Question

Show that the relation \( \le \) is a partial ordering on the set of Boolean functions of degree \(n\).

Short answer

It gets \( \le \) is a partial ordering on the set of Boolean function of degree \(n\).

Step-by-step solution

Definition

Let \({\bf{B = }}\left\{ {{\bf{0,1}}} \right\}\). Then \({{\bf{B}}^{\bf{n}}}{\bf{ = }}\left\{ {\left( {{{\bf{x}}_{\bf{1}}}{\bf{,}}{{\bf{x}}_{\bf{2}}}{\bf{, \ldots ,}}{{\bf{x}}_{\bf{n}}}} \right)\mid {{\bf{x}}_{\bf{i}}} \in {\bf{B}}} \right.\)for \(\left. {1 \le {\bf{i}} \le {\bf{n}}} \right\}\) is the set of all possible \({\bf{n}}\)-tuples of \({\bf{0's}}\) and \({\bf{1's}}\). The variable \({\bf{x}}\) is called a Boolean variable if it assumes values only from \({\bf{B}}\), that is, if its only possible values are \(0\) and \(1\). A function from \({{\bf{B}}^{\bf{n}}}\) to \({\bf{B}}\) is called a Boolean function and it has degree \({\bf{n}}\).

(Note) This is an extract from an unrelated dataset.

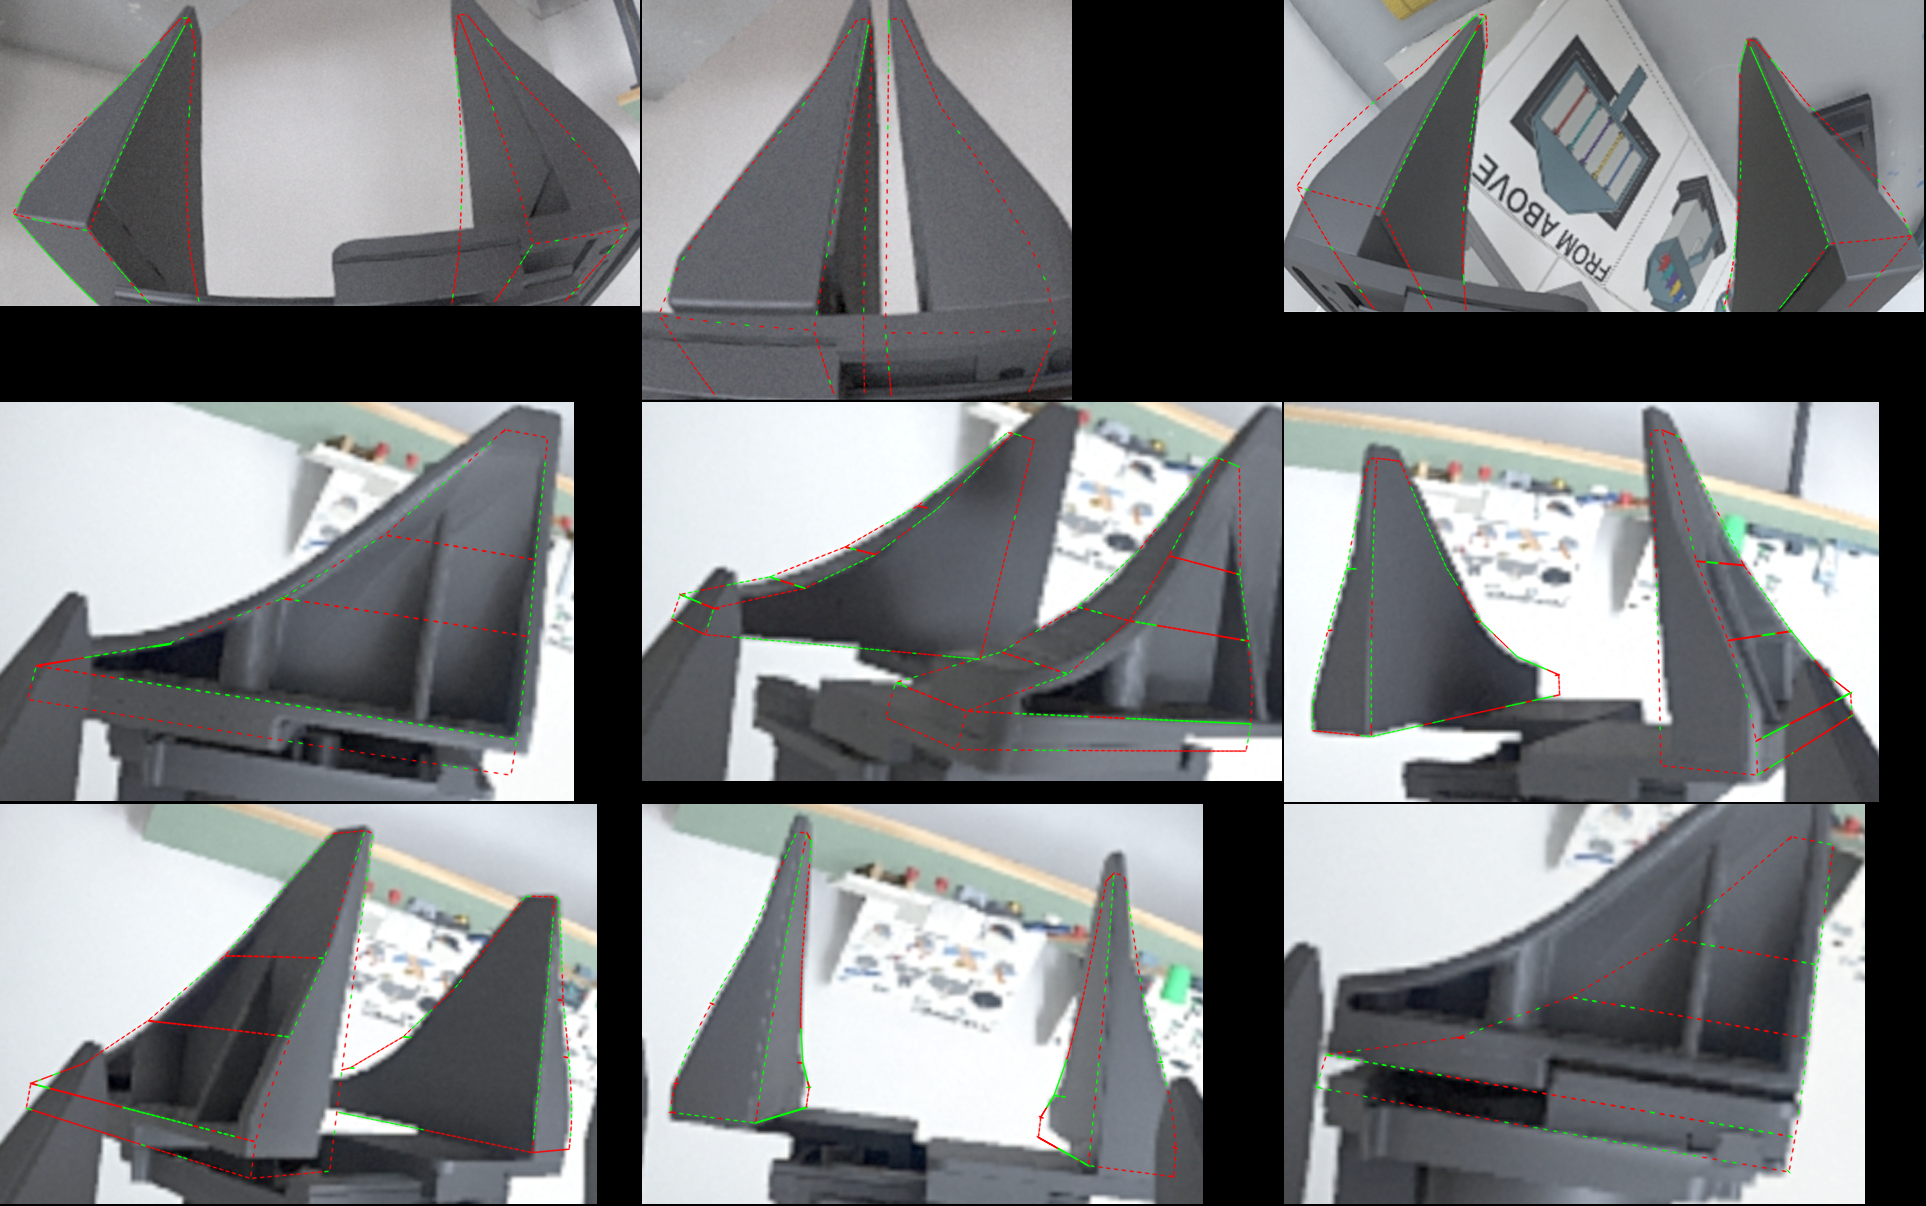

Using the relation of reflexive

It needs to show that this relation is reflexive, antisymmetric, and transitive. That \({\bf{F}} \le F\) (reflexivity) is simply the tautology "if \(F\left( {{x_1}, \ldots ,{x_n}} \right) = 1\), then \(F\left( {{x_1}, \ldots ,{x_n}} \right) = 1\)." For antisymmetric, suppose that \(F \le G\) and \(G \le F\). Then the definition of the relation says that \(F\left( {{x_1}, \ldots ,{x_n}} \right) = 1\) if and only if \(G\left( {{x_1}, \ldots ,{x_n}} \right) = 1\), which is the definition of equality between functions, so \(F = G\).

Using the transitivity

Finally, for transitivity, suppose that \(F \le G\) and \(G \le H\). It wants to show that \(F \le H\). So, suppose that \(F\left( {{x_1}, \ldots ,{x_n}} \right) = 1\). Then by the first inequality \(G\left( {{x_1}, \ldots ,{x_n}} \right) = 1\), hence by the second inequality \(H\left( {{x_1}, \ldots ,{x_n}} \right) = 1\), as desired.

Therefore, it gets \( \le \) is a partial ordering on the set of Boolean function of degree \(n\).